His brother and co-founder Vivekanand, who is also the chief technology officer, adds, “While digital devices and the internet are reaching more and more people, content and services are not available in Indian languages.”
This is the language gap that the company, founded in 2009, has been working to fill. Qualcomm Ventures and Aspada Investment Advisors have invested in the company. Its language applications that enable farmers to check commodity prices, and that help drivers using apps for taxi bookings, have seen wide success.
Arvind reckons, internet in India is sitting on a $30-billion-plus opportunity, but we can’t get there by just focusing on English language content.
Vivekanand draws a parallel with China: “In India, we are able to start a business targeting English users alone. Though that is just 4-5% of the population, in absolute numbers, it is a large population. In China, that option wasn’t there. And because of that, a lot of things have happened very differently. The e-commerce world or the digital world is entirely in Chinese. There is no English and non-English divide. ...Knowledge and information is available in Chinese, therefore grassroots innovation happens. The amount of services that are available is phenomenal.”
E-commerce and the challenges in adoption
Are there mental barriers they face when pitching their products, especially to the big ecommerce players?
They say, the internet companies “understand India—that 4%—but not Bharat”. They don’t understand what it will take to get these users online. Even if they are trying to tap Indian language users, the expectation is that this is a growth hack—that by providing a language option users will come in hoards. They forget that they had to create awareness even to acquire English language users.
Another challenge is that most Indian language internet users are getting introduced to the smartphone as well as the internet for the first time. It is unfair to expect that they will be as mature as the English language users who have been using internet for 15-20 years and have migrated from the PC to the mobile phone. So, that level of understanding and patience to invest for the future is imperative.

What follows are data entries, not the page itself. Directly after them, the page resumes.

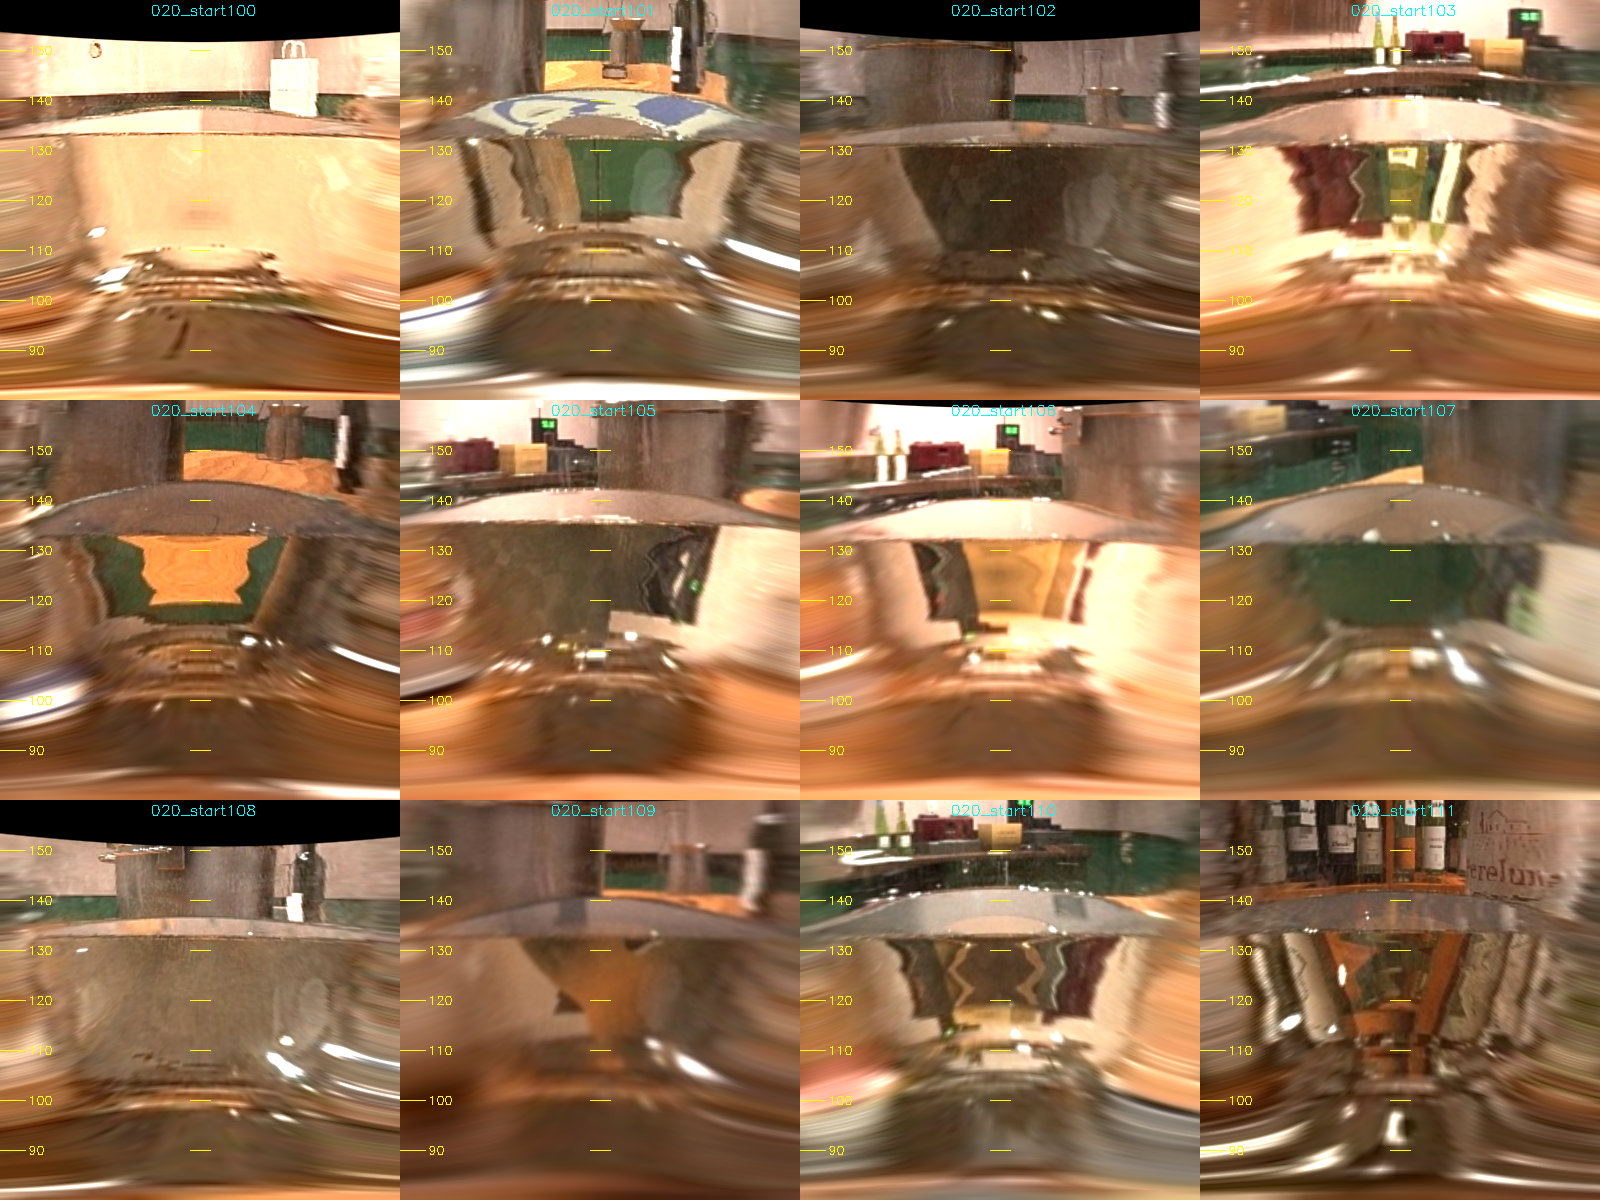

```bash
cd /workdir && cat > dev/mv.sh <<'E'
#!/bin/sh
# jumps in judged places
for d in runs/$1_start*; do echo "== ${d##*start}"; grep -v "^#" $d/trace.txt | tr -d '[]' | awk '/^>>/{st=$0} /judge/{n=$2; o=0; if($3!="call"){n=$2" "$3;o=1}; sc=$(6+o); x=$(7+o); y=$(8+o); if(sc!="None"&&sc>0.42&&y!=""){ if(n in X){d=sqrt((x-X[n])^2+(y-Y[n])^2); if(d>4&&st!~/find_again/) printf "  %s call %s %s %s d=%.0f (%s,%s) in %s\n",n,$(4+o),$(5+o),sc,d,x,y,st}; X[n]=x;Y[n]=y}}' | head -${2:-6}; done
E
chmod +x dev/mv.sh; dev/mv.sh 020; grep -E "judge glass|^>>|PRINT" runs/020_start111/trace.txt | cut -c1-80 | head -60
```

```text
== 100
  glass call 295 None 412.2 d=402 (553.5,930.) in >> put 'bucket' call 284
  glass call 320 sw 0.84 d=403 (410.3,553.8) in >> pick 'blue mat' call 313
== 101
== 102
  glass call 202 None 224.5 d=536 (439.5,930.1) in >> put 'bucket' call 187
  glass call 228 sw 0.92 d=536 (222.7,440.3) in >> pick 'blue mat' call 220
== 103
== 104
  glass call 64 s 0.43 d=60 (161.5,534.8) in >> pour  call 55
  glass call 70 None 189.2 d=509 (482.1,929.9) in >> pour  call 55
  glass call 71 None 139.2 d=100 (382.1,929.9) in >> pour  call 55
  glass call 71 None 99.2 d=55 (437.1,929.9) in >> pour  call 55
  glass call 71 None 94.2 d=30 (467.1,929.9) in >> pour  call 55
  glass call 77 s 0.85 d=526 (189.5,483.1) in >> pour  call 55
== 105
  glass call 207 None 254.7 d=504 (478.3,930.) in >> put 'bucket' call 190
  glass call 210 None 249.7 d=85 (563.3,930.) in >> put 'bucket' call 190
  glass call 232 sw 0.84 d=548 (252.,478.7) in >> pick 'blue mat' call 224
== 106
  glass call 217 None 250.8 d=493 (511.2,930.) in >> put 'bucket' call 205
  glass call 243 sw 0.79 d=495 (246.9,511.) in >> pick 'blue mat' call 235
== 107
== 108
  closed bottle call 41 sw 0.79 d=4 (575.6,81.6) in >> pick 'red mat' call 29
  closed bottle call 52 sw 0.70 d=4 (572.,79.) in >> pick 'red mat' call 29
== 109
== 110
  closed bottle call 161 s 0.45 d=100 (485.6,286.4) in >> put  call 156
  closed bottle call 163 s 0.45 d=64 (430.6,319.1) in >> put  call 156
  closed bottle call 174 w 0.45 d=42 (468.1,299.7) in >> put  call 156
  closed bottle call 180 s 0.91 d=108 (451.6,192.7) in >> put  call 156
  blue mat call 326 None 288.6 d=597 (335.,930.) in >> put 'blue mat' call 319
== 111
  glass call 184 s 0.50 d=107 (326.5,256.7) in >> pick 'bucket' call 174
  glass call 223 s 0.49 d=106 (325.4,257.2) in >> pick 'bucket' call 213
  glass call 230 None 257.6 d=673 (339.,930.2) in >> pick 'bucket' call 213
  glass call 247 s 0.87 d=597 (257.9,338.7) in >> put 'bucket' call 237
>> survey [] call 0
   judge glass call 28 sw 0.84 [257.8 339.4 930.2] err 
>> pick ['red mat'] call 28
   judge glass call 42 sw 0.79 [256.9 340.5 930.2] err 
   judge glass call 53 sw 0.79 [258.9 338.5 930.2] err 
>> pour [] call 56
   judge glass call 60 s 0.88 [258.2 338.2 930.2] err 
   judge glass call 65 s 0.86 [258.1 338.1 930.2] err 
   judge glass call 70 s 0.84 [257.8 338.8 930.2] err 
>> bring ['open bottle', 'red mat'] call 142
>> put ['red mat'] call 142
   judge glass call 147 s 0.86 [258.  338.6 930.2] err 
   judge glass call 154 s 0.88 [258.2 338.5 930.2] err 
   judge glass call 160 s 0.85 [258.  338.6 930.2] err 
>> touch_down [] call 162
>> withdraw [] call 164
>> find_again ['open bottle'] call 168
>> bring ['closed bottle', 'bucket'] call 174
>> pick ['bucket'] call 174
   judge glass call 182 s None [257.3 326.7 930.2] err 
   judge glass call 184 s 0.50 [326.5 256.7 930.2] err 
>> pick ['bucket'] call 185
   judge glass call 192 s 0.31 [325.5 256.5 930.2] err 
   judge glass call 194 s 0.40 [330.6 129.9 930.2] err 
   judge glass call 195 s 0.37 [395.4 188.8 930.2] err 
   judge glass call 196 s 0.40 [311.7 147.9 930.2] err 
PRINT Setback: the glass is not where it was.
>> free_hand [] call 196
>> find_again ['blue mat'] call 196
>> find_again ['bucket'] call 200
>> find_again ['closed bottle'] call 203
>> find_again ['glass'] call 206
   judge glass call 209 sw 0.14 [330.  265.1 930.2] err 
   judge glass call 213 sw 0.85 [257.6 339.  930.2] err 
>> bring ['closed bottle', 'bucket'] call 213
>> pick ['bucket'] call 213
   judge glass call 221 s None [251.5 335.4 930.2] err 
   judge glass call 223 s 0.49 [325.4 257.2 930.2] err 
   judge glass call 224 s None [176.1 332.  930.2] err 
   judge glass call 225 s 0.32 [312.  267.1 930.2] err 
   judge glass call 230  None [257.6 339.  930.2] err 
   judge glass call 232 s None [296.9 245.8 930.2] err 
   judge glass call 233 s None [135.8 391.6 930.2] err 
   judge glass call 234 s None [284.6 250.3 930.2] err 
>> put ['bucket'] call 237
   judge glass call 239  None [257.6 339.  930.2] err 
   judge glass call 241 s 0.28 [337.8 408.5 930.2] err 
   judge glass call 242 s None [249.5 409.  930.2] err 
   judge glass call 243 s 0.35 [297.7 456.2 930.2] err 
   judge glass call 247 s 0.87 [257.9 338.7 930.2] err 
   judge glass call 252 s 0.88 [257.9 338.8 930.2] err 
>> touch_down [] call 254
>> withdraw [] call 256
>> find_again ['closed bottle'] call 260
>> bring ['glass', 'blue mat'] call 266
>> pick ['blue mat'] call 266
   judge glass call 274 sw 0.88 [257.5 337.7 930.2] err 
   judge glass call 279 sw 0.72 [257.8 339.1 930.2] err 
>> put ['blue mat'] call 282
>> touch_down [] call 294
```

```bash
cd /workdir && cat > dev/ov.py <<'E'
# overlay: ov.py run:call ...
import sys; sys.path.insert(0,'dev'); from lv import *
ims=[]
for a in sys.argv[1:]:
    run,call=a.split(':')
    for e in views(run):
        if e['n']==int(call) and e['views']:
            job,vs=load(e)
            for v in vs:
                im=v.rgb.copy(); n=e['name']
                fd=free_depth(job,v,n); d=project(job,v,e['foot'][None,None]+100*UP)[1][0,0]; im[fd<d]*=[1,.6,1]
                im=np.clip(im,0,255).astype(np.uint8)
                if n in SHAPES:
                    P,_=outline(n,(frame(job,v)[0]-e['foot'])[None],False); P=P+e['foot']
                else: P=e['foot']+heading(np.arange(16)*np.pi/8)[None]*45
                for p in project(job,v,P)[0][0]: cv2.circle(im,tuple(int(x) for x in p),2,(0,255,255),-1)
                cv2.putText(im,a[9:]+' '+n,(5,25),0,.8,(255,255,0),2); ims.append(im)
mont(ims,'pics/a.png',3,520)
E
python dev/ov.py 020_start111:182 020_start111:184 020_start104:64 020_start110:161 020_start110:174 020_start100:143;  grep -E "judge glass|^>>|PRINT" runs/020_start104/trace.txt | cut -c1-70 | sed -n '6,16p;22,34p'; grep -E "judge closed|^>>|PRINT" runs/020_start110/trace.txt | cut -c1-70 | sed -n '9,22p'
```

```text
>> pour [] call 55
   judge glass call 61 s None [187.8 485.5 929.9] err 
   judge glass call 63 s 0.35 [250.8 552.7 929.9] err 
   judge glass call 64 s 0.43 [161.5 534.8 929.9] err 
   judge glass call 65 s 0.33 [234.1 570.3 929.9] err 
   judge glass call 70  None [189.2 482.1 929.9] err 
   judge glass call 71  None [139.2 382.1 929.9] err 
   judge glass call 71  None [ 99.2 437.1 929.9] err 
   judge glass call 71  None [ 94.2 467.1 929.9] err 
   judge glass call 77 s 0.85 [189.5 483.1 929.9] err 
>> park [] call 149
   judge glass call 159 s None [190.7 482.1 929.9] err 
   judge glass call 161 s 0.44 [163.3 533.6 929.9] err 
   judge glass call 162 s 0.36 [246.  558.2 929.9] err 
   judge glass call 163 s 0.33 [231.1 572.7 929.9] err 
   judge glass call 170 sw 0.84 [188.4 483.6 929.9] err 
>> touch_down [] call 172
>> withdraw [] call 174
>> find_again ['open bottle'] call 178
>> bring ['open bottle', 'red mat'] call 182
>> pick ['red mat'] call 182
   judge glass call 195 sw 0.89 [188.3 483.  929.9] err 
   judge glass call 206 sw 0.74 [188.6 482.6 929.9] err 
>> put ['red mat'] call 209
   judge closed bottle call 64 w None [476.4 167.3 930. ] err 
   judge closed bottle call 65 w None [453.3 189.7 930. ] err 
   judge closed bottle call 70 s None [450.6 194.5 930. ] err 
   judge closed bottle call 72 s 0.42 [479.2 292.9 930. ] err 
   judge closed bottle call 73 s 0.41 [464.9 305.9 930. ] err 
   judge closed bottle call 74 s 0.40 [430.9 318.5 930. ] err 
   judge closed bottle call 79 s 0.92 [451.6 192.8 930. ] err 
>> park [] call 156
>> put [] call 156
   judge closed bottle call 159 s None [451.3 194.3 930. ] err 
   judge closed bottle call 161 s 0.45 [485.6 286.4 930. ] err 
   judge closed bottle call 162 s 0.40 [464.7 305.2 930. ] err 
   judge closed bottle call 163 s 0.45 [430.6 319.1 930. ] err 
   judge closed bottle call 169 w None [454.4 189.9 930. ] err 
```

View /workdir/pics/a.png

The investor-entrepreneur relationship
Back in 2011, Arvind and Vivekanand made a deliberate decision to not get an investor even though they had a “just a three-four month runway left”.
“We hadn't figured out what our product was, our business model, who would be our set of customers? Trying to find those answers with investors' money was not a wise option…. We deliberately decided to bootstrap the company to a certain stage where we demonstrate enough skin in the game ourselves… where we know what kind of problems money can solve before we raise funds.”
What to look for in a co-founder
It is very natural to look for a co-founder with whom you have a history of getting along well. Avoid that. Instead look for someone with whom you can openly share differences and where you have a history of resolving conflicts objectively.
And how do you create a brand for an “invisible” product? Their answer: "Build value, not valuation."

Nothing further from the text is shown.